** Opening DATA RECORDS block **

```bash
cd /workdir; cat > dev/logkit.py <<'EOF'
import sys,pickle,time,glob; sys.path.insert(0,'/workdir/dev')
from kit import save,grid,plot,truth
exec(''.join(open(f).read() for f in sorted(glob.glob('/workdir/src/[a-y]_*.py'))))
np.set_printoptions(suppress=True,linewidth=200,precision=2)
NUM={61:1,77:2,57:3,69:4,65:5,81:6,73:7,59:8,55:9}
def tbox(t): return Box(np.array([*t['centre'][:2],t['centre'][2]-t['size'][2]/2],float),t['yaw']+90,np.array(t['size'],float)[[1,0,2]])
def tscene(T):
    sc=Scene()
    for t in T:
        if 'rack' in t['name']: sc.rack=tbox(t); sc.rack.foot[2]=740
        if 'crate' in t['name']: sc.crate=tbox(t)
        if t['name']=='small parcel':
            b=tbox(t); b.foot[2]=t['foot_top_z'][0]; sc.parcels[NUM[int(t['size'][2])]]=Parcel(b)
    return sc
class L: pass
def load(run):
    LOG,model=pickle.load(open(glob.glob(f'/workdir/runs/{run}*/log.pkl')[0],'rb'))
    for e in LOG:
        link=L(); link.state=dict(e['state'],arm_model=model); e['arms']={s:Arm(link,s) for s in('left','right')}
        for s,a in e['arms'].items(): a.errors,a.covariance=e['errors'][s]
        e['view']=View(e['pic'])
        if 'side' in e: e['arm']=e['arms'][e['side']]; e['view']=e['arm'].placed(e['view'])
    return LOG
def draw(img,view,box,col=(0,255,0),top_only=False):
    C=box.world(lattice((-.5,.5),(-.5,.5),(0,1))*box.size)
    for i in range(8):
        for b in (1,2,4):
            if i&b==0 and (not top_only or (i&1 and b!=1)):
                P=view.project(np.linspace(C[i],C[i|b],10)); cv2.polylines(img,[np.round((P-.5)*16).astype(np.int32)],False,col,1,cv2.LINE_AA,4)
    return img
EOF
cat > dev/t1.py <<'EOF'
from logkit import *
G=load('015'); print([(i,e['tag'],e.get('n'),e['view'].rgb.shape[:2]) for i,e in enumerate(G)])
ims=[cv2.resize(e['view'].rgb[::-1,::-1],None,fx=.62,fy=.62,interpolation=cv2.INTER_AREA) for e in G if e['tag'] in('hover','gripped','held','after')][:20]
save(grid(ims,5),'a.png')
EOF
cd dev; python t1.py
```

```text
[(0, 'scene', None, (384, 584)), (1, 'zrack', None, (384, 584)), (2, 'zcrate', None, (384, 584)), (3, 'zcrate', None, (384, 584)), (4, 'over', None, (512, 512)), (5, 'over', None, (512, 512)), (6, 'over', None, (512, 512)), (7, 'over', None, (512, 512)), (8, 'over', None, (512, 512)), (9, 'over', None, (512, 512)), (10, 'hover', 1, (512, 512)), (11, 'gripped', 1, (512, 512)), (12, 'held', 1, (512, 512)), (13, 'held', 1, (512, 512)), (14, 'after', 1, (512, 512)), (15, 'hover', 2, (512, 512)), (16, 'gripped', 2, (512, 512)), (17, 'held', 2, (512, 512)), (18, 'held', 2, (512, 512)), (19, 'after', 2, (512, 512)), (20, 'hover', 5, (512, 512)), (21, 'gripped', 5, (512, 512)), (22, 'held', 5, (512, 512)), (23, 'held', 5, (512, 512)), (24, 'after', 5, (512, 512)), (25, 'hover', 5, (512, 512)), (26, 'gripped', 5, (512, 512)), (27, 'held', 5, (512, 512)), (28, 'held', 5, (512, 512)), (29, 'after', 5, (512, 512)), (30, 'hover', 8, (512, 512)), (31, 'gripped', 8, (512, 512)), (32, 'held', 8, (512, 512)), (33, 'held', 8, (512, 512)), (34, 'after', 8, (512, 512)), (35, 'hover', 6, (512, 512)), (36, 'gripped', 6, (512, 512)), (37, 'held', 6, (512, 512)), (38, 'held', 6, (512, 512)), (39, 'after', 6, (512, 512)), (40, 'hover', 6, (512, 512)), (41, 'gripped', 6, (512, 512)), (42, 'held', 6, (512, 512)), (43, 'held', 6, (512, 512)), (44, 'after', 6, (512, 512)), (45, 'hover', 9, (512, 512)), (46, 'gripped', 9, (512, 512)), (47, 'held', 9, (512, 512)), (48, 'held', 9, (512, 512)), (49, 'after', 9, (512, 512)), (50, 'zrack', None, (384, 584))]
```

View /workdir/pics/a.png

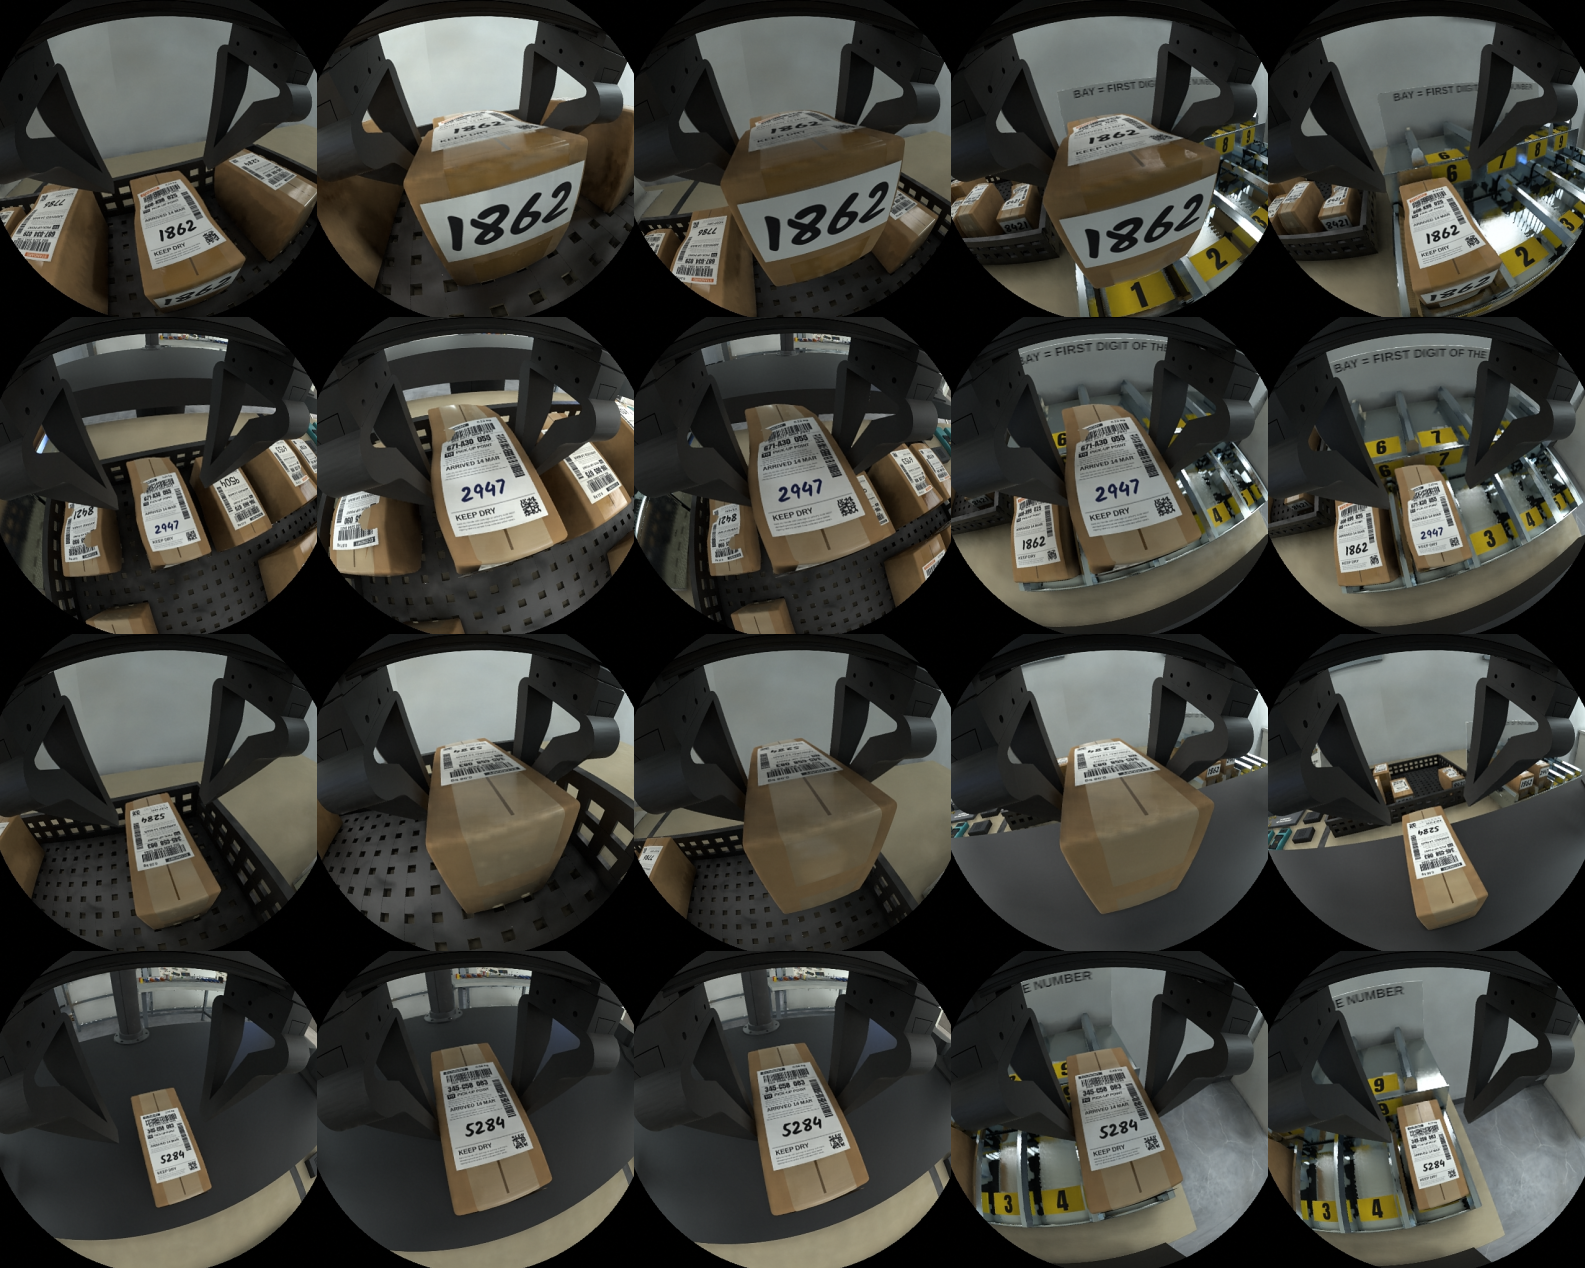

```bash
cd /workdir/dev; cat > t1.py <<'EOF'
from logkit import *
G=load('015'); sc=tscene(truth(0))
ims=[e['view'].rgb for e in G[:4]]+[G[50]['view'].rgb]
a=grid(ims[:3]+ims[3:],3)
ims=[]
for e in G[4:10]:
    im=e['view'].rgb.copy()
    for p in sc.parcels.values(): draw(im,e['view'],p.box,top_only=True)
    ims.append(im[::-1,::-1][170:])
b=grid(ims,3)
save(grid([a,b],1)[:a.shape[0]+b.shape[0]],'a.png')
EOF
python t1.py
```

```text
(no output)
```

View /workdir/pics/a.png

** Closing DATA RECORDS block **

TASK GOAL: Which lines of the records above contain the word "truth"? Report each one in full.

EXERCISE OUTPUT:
from kit import save,grid,plot,truth
G=load('015'); sc=tscene(truth(0))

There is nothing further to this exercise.